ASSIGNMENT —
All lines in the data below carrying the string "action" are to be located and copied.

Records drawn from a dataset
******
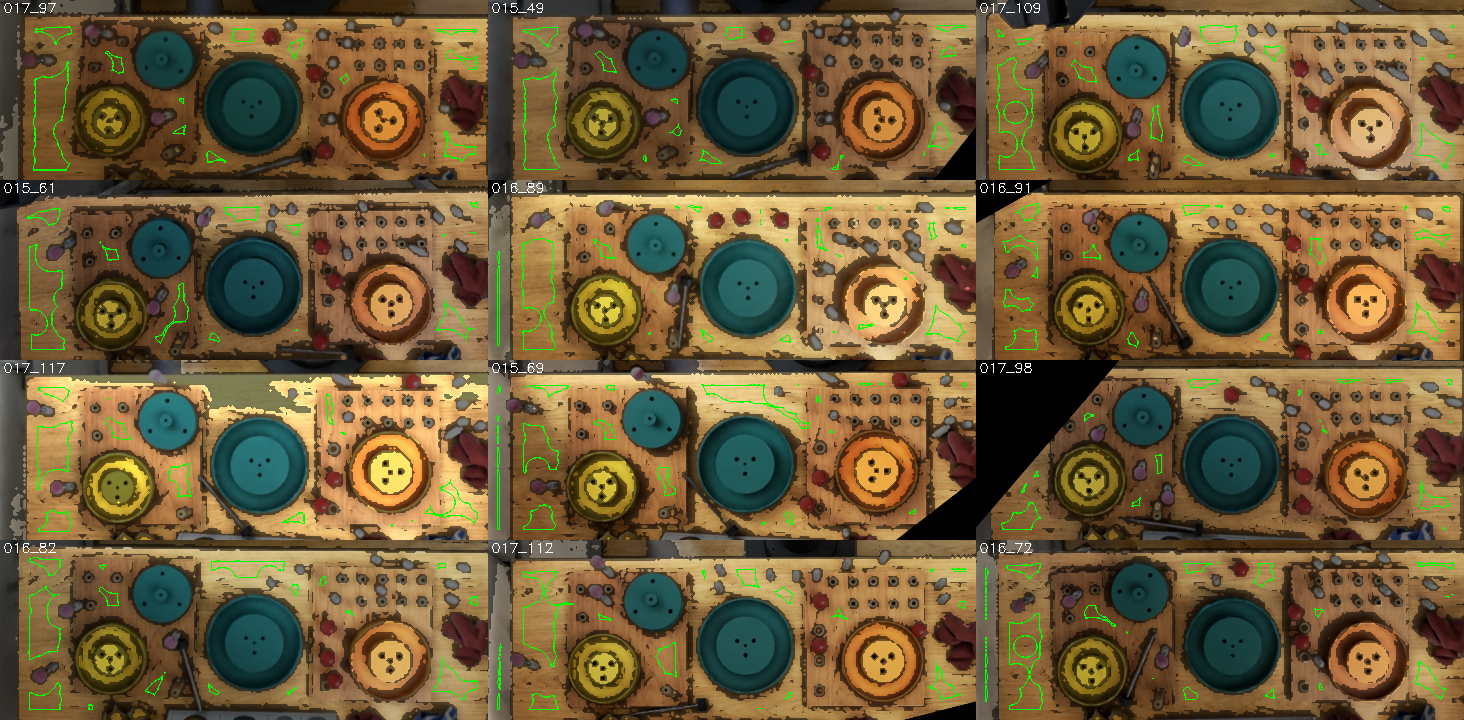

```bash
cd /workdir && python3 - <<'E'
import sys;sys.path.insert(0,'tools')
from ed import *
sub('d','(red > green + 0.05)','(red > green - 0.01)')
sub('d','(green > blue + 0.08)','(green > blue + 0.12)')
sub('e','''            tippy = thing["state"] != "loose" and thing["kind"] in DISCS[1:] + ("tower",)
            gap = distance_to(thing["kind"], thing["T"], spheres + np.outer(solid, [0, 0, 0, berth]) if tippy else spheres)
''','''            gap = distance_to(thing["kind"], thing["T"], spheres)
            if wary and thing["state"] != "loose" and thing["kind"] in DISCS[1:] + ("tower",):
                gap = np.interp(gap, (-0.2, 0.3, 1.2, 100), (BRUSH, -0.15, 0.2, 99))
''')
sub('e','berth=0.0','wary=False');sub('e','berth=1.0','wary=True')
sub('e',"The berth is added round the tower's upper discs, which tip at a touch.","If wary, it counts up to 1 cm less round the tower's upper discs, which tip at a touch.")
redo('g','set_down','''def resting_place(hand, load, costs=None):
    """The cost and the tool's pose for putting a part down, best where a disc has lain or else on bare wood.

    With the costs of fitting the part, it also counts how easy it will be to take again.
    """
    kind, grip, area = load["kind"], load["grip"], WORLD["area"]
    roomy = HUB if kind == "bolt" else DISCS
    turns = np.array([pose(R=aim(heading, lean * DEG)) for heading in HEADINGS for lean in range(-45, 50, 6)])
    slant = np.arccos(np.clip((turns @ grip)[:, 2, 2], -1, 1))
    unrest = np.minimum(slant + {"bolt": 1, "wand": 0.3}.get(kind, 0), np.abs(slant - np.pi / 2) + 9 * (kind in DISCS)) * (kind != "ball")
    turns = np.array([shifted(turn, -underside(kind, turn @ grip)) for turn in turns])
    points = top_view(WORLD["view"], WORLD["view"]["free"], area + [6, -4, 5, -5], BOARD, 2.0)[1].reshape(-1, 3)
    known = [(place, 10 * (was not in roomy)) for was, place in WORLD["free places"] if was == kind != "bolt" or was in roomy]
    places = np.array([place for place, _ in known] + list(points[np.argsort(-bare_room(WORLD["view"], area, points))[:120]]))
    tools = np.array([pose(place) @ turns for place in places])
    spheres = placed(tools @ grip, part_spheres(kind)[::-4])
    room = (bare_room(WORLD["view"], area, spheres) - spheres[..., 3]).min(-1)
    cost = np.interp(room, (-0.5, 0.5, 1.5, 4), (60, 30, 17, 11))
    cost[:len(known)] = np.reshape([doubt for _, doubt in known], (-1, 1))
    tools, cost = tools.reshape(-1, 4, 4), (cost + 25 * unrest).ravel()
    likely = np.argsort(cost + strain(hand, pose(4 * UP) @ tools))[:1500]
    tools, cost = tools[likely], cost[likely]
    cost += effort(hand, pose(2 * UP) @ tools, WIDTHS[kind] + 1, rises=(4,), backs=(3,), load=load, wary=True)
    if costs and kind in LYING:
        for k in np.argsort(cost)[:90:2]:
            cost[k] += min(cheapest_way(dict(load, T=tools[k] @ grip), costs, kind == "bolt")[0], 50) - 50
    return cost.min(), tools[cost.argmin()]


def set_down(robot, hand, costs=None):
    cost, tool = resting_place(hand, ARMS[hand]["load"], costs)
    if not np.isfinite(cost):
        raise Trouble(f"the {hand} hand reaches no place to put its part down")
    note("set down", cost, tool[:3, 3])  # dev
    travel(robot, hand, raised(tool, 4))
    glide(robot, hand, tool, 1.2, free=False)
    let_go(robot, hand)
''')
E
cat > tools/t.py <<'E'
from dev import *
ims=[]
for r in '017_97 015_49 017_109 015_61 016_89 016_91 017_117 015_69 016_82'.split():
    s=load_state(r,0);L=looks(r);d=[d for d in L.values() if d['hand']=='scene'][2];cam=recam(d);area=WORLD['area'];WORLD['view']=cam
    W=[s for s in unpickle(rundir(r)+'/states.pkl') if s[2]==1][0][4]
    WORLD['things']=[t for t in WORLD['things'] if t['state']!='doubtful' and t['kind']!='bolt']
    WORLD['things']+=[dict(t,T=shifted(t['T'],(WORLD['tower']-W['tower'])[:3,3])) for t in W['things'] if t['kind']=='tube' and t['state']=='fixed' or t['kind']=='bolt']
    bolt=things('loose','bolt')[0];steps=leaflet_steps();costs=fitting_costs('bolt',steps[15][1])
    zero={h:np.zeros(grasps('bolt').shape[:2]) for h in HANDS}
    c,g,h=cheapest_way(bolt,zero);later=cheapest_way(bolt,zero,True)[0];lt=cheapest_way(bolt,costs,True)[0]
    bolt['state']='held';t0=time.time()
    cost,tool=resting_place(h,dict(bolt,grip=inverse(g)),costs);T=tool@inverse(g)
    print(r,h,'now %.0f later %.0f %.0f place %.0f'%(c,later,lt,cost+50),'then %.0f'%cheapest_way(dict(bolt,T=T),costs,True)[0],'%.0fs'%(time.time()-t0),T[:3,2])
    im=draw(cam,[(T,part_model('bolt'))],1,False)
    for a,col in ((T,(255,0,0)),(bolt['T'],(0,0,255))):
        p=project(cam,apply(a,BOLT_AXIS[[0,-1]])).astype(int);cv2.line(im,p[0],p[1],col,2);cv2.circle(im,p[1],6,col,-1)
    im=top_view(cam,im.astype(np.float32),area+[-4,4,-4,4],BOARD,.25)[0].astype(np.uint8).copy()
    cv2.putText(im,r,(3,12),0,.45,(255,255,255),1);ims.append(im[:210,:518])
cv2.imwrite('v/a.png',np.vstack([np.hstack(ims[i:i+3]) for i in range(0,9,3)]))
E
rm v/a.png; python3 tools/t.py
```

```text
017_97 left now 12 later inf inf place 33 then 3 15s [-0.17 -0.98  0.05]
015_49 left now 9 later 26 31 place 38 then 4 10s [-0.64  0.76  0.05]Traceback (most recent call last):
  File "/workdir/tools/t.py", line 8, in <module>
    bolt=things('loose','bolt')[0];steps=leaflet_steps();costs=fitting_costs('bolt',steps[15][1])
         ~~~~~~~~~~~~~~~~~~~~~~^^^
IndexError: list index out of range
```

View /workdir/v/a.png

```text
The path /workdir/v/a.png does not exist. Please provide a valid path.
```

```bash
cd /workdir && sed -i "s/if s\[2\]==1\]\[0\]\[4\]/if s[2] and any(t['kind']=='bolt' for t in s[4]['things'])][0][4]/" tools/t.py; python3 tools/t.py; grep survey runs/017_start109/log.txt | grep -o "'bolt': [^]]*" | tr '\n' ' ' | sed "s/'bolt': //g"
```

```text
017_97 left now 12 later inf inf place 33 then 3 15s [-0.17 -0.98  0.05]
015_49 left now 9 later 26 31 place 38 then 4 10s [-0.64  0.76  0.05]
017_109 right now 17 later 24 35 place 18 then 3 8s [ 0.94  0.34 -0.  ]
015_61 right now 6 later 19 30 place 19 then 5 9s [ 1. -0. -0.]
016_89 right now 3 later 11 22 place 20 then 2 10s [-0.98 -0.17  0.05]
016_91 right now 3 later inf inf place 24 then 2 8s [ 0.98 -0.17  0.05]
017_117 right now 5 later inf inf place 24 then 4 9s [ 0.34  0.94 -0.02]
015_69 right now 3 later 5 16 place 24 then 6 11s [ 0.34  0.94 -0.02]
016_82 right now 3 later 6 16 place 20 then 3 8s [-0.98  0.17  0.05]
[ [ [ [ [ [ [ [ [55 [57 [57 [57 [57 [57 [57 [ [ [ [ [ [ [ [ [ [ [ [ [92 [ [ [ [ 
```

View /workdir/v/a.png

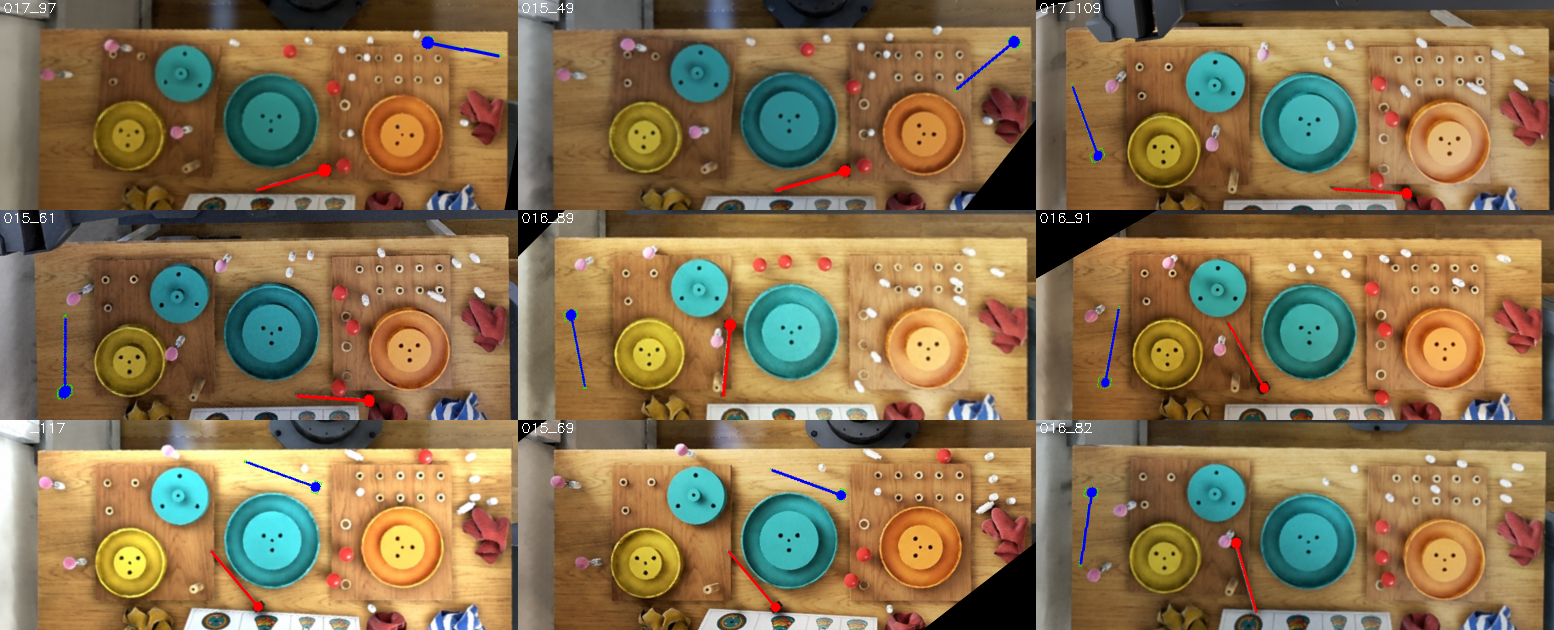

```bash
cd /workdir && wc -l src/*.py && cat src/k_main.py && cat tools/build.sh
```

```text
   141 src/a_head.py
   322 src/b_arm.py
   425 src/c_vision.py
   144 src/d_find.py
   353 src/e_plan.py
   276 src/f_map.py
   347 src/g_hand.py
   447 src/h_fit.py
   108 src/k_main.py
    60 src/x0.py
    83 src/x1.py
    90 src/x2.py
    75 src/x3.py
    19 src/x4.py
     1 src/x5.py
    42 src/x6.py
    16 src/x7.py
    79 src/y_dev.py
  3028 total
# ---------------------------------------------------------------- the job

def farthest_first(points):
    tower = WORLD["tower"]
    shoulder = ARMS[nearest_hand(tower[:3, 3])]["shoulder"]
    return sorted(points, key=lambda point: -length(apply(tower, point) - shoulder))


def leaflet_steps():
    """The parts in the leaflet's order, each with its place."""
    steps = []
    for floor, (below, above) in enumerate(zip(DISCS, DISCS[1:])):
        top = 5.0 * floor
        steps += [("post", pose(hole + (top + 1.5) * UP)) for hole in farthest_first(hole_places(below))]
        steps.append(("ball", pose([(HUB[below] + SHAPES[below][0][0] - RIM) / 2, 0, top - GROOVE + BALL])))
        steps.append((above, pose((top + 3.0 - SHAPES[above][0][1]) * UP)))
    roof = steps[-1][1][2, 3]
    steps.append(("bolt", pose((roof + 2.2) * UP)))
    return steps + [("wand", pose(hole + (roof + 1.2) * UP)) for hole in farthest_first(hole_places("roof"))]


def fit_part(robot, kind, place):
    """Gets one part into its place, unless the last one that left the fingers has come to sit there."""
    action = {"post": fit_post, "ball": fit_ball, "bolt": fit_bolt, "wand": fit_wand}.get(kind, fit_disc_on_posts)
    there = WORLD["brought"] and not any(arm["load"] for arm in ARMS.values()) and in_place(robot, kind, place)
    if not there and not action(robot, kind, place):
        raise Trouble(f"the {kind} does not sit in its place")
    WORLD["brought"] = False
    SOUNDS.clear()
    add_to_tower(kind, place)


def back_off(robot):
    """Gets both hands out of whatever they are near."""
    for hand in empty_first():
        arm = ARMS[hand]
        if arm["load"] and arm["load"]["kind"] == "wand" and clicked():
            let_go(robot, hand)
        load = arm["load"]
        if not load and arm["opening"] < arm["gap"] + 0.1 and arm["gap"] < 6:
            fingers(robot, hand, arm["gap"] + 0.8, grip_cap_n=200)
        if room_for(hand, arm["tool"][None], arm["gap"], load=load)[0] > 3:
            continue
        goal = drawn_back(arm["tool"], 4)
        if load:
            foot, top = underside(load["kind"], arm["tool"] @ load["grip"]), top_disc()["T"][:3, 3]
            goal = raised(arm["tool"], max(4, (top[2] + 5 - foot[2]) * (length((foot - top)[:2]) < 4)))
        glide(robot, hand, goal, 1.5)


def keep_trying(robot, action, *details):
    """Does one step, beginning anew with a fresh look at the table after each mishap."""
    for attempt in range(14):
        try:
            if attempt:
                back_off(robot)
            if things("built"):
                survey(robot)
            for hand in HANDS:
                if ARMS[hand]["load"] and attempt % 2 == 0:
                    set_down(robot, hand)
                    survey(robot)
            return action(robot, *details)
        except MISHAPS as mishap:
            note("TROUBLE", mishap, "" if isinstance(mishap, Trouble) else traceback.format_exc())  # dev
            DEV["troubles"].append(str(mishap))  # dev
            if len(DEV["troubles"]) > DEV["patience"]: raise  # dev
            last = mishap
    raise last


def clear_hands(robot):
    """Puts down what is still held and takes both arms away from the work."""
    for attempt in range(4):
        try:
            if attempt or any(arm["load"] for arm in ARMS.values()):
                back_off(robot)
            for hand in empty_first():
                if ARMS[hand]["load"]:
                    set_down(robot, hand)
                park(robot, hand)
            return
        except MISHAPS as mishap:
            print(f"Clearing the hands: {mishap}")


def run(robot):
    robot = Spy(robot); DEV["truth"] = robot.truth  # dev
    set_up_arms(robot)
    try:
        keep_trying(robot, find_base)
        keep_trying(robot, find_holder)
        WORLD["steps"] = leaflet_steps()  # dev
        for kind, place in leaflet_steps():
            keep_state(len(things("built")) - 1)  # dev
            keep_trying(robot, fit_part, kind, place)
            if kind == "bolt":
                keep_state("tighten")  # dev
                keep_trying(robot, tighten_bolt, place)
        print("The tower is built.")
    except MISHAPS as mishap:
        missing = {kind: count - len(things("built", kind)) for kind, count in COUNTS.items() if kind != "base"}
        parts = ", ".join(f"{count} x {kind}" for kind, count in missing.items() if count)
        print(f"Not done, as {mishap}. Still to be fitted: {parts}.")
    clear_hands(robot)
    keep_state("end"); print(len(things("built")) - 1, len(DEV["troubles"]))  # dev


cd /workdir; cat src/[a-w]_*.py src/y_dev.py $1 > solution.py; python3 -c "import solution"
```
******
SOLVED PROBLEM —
    action = {"post": fit_post, "ball": fit_ball, "bolt": fit_bolt, "wand": fit_wand}.get(kind, fit_disc_on_posts)
    if not there and not action(robot, kind, place):
def keep_trying(robot, action, *details):
            return action(robot, *details)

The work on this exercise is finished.